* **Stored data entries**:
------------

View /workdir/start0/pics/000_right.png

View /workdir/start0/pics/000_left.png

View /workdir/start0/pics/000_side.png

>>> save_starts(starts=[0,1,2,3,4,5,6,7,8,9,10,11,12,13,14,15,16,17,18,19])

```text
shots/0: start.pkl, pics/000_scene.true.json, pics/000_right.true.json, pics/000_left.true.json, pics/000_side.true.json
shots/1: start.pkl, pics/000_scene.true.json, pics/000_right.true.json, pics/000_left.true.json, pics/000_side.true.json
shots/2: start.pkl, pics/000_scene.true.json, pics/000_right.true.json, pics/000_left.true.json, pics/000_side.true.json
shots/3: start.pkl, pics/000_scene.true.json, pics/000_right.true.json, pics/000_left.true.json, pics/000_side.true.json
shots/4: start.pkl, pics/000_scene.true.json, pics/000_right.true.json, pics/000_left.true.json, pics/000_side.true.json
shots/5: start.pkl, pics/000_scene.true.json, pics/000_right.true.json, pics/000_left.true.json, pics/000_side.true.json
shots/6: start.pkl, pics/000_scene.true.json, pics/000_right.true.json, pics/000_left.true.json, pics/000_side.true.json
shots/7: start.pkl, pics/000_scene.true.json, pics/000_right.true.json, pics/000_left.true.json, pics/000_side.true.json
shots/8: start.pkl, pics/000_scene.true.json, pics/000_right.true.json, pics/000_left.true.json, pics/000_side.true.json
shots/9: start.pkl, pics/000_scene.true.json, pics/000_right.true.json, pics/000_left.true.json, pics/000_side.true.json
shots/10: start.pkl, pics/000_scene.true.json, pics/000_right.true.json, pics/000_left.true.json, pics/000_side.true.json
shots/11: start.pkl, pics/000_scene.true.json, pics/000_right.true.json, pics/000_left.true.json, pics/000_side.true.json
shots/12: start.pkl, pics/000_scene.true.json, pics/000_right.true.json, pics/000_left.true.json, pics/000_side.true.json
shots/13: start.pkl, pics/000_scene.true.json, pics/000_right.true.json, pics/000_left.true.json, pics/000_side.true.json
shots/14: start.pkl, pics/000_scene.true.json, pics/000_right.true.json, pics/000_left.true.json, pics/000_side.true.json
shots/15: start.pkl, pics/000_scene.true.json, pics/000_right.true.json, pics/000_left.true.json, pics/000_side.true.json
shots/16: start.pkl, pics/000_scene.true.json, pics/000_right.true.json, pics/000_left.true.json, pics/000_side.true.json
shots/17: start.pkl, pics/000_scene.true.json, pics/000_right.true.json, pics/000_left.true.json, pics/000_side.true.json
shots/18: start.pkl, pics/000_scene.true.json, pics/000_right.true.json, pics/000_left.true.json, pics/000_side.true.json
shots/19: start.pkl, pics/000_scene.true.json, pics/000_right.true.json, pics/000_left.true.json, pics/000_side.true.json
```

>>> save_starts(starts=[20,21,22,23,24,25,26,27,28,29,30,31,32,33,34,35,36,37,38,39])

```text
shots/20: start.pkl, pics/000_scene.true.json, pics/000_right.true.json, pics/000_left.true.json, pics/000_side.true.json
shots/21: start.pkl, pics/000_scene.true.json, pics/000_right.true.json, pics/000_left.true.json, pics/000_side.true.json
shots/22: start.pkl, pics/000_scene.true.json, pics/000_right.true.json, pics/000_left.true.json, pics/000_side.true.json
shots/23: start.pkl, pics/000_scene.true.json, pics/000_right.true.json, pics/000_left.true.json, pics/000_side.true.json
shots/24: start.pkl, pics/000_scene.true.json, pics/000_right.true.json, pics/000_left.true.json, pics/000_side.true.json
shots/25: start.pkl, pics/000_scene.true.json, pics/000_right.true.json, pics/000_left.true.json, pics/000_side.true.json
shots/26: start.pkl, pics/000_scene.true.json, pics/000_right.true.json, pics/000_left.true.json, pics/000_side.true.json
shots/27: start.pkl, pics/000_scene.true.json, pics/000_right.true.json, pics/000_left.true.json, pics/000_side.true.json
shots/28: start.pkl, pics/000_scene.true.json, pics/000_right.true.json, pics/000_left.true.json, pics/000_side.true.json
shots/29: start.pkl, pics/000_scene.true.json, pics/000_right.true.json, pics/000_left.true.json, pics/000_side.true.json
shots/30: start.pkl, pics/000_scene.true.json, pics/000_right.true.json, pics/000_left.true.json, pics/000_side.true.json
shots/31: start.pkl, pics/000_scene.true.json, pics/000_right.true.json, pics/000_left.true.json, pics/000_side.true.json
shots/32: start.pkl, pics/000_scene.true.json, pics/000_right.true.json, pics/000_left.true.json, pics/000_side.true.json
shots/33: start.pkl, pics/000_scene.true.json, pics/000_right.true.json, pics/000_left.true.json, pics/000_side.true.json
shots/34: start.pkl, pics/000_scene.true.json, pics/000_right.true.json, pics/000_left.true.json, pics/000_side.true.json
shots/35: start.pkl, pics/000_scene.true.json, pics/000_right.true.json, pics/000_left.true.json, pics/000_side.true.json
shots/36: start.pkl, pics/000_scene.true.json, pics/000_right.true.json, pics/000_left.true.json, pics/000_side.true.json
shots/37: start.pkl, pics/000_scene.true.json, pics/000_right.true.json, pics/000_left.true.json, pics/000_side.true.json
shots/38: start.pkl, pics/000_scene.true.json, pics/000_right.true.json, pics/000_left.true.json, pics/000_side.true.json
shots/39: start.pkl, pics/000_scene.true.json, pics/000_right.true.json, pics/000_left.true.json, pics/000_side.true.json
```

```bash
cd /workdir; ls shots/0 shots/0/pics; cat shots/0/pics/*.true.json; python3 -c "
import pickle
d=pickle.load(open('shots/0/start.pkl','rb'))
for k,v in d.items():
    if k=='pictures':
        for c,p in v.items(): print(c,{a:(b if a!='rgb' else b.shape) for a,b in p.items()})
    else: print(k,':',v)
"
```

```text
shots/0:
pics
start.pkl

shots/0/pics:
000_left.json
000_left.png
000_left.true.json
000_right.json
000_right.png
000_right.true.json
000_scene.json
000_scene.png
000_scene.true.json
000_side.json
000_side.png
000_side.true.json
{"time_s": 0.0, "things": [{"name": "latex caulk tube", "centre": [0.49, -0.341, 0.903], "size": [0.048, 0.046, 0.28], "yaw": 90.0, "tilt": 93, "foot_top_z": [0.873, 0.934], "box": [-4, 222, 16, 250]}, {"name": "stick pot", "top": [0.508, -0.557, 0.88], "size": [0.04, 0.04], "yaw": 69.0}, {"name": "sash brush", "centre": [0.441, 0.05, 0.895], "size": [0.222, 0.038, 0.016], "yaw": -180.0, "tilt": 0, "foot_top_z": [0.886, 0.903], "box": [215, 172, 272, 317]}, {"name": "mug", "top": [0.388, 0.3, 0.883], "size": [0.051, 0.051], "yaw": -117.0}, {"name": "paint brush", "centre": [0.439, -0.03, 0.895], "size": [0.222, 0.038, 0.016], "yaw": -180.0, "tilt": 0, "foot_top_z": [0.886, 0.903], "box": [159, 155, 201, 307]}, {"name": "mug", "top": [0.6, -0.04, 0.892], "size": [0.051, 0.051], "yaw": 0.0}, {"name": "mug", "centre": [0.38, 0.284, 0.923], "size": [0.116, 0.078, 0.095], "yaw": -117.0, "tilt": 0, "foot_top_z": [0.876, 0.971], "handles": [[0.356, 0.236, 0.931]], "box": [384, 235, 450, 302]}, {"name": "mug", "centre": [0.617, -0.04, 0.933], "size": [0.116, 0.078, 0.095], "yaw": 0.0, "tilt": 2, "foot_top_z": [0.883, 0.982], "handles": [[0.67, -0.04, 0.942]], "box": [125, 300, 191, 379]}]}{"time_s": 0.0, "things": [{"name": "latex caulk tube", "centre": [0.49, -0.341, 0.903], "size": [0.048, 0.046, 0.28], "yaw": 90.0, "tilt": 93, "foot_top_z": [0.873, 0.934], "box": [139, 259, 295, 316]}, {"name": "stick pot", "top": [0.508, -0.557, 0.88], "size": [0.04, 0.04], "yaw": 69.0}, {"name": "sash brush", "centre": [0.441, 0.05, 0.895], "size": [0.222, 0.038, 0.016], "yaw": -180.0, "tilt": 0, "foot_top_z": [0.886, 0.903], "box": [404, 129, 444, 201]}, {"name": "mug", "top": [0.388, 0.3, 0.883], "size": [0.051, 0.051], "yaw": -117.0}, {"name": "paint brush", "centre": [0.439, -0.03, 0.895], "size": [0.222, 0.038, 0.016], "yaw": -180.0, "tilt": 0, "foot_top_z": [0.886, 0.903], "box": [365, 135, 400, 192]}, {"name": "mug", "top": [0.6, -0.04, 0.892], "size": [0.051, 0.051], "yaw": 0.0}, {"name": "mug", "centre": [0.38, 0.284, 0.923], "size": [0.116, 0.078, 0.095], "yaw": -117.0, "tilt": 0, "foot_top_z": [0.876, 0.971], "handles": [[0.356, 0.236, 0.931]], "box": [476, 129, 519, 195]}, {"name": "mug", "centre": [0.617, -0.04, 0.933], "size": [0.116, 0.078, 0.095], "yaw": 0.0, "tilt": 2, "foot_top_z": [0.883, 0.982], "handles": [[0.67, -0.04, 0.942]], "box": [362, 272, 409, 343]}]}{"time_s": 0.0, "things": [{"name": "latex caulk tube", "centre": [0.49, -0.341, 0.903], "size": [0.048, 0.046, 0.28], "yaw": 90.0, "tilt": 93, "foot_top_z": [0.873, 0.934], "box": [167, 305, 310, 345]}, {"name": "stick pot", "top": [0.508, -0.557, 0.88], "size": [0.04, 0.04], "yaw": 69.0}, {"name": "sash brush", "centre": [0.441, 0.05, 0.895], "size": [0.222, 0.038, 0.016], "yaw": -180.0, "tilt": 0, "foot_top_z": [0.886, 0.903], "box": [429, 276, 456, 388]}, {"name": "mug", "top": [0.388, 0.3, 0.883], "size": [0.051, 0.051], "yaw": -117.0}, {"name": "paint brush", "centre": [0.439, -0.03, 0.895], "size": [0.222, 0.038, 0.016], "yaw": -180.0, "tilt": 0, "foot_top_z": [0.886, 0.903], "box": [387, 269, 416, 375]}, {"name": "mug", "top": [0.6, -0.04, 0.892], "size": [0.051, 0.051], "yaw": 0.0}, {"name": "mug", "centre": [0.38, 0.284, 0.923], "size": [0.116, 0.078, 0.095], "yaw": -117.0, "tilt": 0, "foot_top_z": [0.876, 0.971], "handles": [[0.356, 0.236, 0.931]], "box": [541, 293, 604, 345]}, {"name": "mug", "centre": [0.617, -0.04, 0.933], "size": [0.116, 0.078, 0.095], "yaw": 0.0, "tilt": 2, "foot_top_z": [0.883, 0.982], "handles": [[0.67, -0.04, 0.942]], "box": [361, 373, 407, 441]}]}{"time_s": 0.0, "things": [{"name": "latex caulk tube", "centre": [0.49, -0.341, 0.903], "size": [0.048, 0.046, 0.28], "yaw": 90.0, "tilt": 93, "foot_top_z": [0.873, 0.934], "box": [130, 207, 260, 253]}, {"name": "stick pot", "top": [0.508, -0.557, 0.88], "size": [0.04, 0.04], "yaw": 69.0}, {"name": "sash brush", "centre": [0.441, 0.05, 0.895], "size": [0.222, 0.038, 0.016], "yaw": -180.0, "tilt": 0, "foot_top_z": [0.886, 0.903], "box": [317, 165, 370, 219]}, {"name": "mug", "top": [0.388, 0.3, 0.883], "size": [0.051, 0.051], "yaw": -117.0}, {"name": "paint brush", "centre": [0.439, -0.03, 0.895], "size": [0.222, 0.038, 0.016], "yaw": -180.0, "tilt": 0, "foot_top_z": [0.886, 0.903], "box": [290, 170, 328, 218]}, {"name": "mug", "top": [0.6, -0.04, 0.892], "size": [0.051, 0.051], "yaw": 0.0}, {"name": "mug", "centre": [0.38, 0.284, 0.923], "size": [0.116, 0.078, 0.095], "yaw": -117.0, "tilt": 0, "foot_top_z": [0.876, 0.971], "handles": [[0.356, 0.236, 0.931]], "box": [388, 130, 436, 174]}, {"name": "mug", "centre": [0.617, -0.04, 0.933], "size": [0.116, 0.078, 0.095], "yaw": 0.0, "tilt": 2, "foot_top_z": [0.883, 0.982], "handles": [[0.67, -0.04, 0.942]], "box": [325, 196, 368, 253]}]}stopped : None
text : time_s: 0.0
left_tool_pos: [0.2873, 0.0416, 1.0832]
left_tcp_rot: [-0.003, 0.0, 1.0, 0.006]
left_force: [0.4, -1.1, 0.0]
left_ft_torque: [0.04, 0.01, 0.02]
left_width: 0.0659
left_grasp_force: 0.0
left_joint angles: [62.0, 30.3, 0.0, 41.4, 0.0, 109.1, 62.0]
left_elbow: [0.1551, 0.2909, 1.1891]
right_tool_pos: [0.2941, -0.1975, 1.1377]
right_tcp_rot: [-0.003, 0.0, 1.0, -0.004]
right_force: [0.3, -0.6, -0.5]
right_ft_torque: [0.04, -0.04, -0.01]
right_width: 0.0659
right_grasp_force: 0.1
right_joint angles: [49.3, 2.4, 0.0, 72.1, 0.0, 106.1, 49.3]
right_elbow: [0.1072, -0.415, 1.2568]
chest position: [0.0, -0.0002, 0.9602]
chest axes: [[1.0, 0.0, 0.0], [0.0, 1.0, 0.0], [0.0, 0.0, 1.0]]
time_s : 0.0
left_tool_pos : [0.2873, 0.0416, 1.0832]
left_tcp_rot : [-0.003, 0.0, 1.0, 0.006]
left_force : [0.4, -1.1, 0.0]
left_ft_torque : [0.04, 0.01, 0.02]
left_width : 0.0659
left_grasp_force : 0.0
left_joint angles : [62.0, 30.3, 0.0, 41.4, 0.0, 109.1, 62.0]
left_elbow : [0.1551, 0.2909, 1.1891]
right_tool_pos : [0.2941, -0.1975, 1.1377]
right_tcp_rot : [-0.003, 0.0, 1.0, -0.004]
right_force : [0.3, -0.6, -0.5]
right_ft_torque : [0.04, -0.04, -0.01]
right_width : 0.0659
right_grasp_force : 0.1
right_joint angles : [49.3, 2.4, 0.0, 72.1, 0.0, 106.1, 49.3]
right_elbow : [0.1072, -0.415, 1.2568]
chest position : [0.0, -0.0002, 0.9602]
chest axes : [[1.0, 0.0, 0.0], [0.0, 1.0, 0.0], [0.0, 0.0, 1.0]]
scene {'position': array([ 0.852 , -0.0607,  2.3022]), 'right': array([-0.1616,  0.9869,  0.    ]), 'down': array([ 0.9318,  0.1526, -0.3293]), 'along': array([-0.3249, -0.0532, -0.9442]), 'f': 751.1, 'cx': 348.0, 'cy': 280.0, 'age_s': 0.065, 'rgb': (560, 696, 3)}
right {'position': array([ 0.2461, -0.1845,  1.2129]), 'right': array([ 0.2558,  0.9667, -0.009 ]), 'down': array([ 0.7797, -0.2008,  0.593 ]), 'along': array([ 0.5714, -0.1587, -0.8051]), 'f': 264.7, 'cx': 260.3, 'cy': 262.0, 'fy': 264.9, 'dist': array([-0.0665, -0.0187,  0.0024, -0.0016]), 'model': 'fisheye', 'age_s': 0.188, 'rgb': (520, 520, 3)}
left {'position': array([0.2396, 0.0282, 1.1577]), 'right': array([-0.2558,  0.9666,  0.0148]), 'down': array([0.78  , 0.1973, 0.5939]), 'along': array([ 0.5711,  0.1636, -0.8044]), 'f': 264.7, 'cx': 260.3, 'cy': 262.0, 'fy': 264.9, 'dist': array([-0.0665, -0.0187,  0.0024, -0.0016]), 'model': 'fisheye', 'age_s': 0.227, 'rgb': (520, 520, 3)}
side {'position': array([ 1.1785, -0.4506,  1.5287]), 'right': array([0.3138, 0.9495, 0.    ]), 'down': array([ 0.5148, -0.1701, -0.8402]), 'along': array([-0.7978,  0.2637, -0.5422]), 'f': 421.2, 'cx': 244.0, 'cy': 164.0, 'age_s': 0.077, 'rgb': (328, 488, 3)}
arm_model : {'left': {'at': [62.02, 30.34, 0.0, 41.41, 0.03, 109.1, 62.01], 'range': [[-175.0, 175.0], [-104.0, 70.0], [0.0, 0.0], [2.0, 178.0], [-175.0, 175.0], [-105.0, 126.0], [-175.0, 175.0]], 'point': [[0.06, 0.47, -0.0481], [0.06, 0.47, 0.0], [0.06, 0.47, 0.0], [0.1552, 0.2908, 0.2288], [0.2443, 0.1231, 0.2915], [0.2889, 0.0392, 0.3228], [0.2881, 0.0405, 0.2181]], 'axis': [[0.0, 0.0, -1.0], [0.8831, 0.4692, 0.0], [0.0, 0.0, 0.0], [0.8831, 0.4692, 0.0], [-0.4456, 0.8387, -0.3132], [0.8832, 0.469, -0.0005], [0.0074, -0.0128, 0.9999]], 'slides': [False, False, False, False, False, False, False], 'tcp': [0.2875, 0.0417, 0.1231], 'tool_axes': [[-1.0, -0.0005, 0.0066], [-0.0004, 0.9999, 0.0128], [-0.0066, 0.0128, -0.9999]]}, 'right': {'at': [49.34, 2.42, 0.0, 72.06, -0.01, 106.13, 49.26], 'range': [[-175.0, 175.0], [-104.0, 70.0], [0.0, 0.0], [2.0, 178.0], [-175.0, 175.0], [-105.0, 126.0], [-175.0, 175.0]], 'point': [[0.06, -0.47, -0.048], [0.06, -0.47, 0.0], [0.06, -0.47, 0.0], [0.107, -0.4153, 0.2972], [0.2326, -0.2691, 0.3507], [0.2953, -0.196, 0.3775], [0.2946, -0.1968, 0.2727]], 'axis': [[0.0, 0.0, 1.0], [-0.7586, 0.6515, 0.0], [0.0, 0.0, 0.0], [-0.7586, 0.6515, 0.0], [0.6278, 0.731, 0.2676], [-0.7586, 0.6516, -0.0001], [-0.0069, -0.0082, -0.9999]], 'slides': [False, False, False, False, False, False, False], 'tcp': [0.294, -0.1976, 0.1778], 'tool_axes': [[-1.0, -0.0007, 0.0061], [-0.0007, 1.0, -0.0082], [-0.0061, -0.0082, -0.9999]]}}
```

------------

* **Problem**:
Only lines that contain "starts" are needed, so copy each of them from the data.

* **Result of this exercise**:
>>> save_starts(starts=[0,1,2,3,4,5,6,7,8,9,10,11,12,13,14,15,16,17,18,19])
>>> save_starts(starts=[20,21,22,23,24,25,26,27,28,29,30,31,32,33,34,35,36,37,38,39])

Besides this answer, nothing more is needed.